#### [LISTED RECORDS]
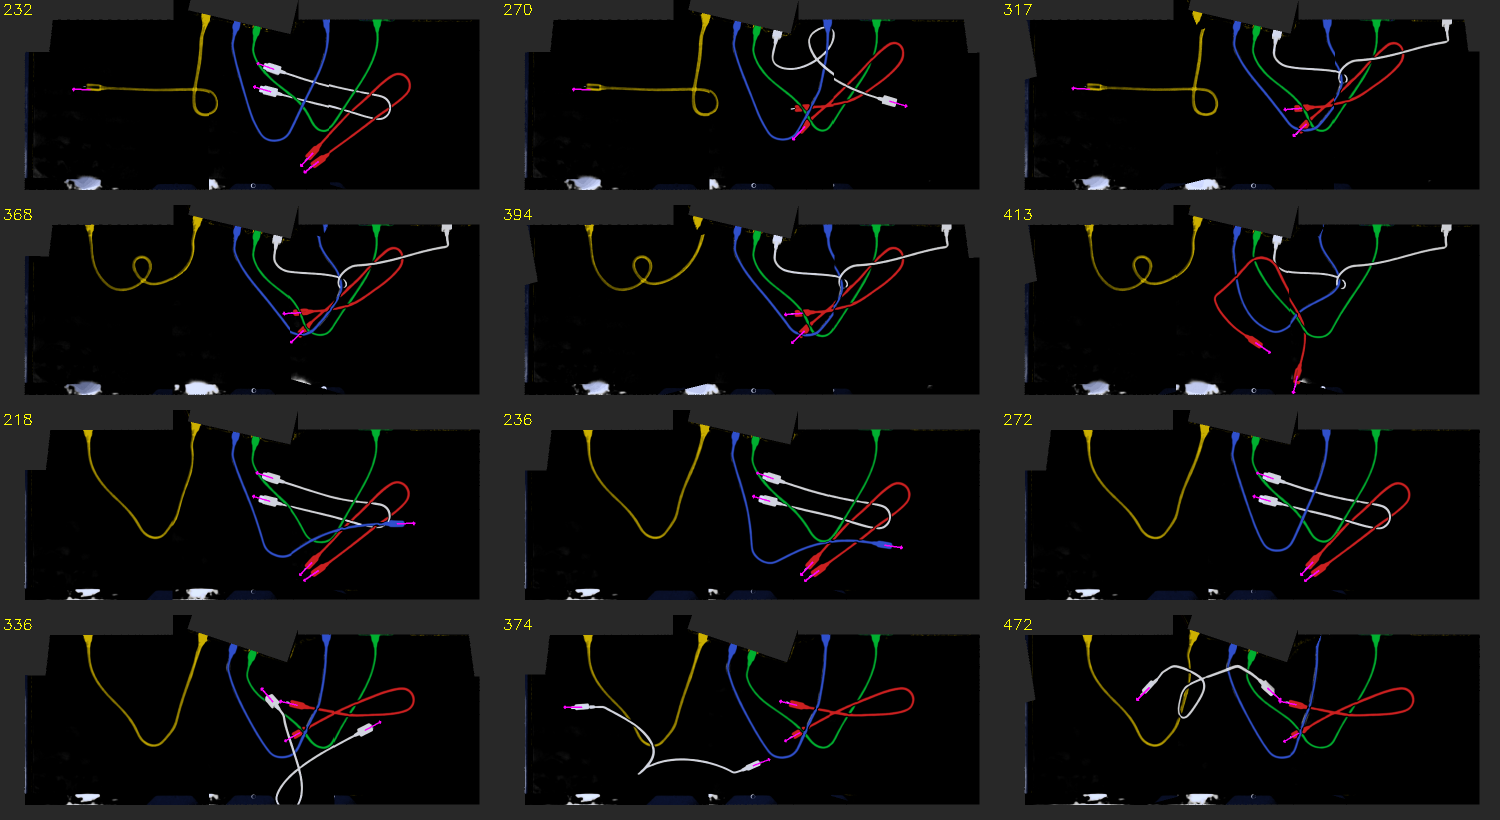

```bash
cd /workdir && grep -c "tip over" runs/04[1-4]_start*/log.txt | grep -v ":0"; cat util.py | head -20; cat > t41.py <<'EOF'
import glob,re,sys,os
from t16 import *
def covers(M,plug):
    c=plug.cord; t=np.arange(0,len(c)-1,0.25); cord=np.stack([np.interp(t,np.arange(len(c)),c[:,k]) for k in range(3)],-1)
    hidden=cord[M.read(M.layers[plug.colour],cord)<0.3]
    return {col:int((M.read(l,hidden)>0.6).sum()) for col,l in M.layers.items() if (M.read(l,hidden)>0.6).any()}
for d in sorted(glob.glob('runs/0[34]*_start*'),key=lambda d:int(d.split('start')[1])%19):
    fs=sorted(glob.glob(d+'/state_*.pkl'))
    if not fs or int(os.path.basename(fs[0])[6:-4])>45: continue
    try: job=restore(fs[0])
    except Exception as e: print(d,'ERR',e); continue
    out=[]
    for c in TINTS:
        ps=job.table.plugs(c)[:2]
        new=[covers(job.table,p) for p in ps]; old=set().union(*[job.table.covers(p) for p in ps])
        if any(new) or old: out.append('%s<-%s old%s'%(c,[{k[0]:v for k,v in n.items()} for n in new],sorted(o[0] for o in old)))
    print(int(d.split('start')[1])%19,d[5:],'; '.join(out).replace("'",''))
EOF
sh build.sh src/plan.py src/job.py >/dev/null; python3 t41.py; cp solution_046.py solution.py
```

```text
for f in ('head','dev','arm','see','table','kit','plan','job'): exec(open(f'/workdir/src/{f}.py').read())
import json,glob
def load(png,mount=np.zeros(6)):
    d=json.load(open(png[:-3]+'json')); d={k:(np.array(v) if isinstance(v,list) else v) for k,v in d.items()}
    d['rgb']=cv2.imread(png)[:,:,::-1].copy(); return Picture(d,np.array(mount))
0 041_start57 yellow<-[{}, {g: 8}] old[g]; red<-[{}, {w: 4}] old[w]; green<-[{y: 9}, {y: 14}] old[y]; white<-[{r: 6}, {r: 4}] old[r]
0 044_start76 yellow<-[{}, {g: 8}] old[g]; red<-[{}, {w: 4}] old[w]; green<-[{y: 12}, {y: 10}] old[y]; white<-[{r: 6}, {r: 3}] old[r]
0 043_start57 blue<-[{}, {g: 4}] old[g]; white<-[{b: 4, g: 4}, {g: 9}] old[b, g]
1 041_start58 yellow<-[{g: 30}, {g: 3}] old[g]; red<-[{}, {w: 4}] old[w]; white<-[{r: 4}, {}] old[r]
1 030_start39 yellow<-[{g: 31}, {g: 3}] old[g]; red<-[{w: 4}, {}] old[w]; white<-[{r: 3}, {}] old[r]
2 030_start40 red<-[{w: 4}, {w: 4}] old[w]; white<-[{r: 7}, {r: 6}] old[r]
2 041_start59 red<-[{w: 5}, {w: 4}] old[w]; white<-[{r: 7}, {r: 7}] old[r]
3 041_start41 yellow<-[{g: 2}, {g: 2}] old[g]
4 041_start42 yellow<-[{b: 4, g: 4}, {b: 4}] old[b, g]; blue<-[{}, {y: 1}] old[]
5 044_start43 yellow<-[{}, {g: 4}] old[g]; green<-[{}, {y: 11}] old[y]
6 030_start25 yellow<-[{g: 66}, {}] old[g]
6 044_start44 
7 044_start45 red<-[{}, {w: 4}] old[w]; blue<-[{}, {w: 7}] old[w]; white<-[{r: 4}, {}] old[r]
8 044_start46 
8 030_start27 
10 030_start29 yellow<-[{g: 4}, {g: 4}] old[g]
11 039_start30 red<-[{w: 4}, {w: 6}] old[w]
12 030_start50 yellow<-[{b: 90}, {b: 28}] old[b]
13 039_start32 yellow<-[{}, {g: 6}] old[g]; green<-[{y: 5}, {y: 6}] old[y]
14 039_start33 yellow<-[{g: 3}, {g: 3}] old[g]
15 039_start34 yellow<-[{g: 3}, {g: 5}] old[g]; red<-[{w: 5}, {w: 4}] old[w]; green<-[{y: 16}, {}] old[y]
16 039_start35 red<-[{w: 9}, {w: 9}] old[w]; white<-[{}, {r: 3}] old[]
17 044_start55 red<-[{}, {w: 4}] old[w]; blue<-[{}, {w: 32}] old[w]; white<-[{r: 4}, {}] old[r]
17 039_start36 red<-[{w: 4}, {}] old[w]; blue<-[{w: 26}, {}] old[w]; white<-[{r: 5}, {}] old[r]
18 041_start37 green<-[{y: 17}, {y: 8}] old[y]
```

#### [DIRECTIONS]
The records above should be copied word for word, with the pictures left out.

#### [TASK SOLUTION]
```bash
cd /workdir && grep -c "tip over" runs/04[1-4]_start*/log.txt | grep -v ":0"; cat util.py | head -20; cat > t41.py <<'EOF'
import glob,re,sys,os
from t16 import *
def covers(M,plug):
    c=plug.cord; t=np.arange(0,len(c)-1,0.25); cord=np.stack([np.interp(t,np.arange(len(c)),c[:,k]) for k in range(3)],-1)
    hidden=cord[M.read(M.layers[plug.colour],cord)<0.3]
    return {col:int((M.read(l,hidden)>0.6).sum()) for col,l in M.layers.items() if (M.read(l,hidden)>0.6).any()}
for d in sorted(glob.glob('runs/0[34]*_start*'),key=lambda d:int(d.split('start')[1])%19):
    fs=sorted(glob.glob(d+'/state_*.pkl'))
    if not fs or int(os.path.basename(fs[0])[6:-4])>45: continue
    try: job=restore(fs[0])
    except Exception as e: print(d,'ERR',e); continue
    out=[]
    for c in TINTS:
        ps=job.table.plugs(c)[:2]
        new=[covers(job.table,p) for p in ps]; old=set().union(*[job.table.covers(p) for p in ps])
        if any(new) or old: out.append('%s<-%s old%s'%(c,[{k[0]:v for k,v in n.items()} for n in new],sorted(o[0] for o in old)))
    print(int(d.split('start')[1])%19,d[5:],'; '.join(out).replace("'",''))
EOF
sh build.sh src/plan.py src/job.py >/dev/null; python3 t41.py; cp solution_046.py solution.py
```

```text
for f in ('head','dev','arm','see','table','kit','plan','job'): exec(open(f'/workdir/src/{f}.py').read())
import json,glob
def load(png,mount=np.zeros(6)):
    d=json.load(open(png[:-3]+'json')); d={k:(np.array(v) if isinstance(v,list) else v) for k,v in d.items()}
    d['rgb']=cv2.imread(png)[:,:,::-1].copy(); return Picture(d,np.array(mount))
0 041_start57 yellow<-[{}, {g: 8}] old[g]; red<-[{}, {w: 4}] old[w]; green<-[{y: 9}, {y: 14}] old[y]; white<-[{r: 6}, {r: 4}] old[r]
0 044_start76 yellow<-[{}, {g: 8}] old[g]; red<-[{}, {w: 4}] old[w]; green<-[{y: 12}, {y: 10}] old[y]; white<-[{r: 6}, {r: 3}] old[r]
0 043_start57 blue<-[{}, {g: 4}] old[g]; white<-[{b: 4, g: 4}, {g: 9}] old[b, g]
1 041_start58 yellow<-[{g: 30}, {g: 3}] old[g]; red<-[{}, {w: 4}] old[w]; white<-[{r: 4}, {}] old[r]
1 030_start39 yellow<-[{g: 31}, {g: 3}] old[g]; red<-[{w: 4}, {}] old[w]; white<-[{r: 3}, {}] old[r]
2 030_start40 red<-[{w: 4}, {w: 4}] old[w]; white<-[{r: 7}, {r: 6}] old[r]
2 041_start59 red<-[{w: 5}, {w: 4}] old[w]; white<-[{r: 7}, {r: 7}] old[r]
3 041_start41 yellow<-[{g: 2}, {g: 2}] old[g]
4 041_start42 yellow<-[{b: 4, g: 4}, {b: 4}] old[b, g]; blue<-[{}, {y: 1}] old[]
5 044_start43 yellow<-[{}, {g: 4}] old[g]; green<-[{}, {y: 11}] old[y]
6 030_start25 yellow<-[{g: 66}, {}] old[g]
6 044_start44 
7 044_start45 red<-[{}, {w: 4}] old[w]; blue<-[{}, {w: 7}] old[w]; white<-[{r: 4}, {}] old[r]
8 044_start46 
8 030_start27 
10 030_start29 yellow<-[{g: 4}, {g: 4}] old[g]
11 039_start30 red<-[{w: 4}, {w: 6}] old[w]
12 030_start50 yellow<-[{b: 90}, {b: 28}] old[b]
13 039_start32 yellow<-[{}, {g: 6}] old[g]; green<-[{y: 5}, {y: 6}] old[y]
14 039_start33 yellow<-[{g: 3}, {g: 3}] old[g]
15 039_start34 yellow<-[{g: 3}, {g: 5}] old[g]; red<-[{w: 5}, {w: 4}] old[w]; green<-[{y: 16}, {}] old[y]
16 039_start35 red<-[{w: 9}, {w: 9}] old[w]; white<-[{}, {r: 3}] old[]
17 044_start55 red<-[{}, {w: 4}] old[w]; blue<-[{}, {w: 32}] old[w]; white<-[{r: 4}, {}] old[r]
17 039_start36 red<-[{w: 4}, {}] old[w]; blue<-[{w: 26}, {}] old[w]; white<-[{r: 5}, {}] old[r]
18 041_start37 green<-[{y: 17}, {y: 8}] old[y]
```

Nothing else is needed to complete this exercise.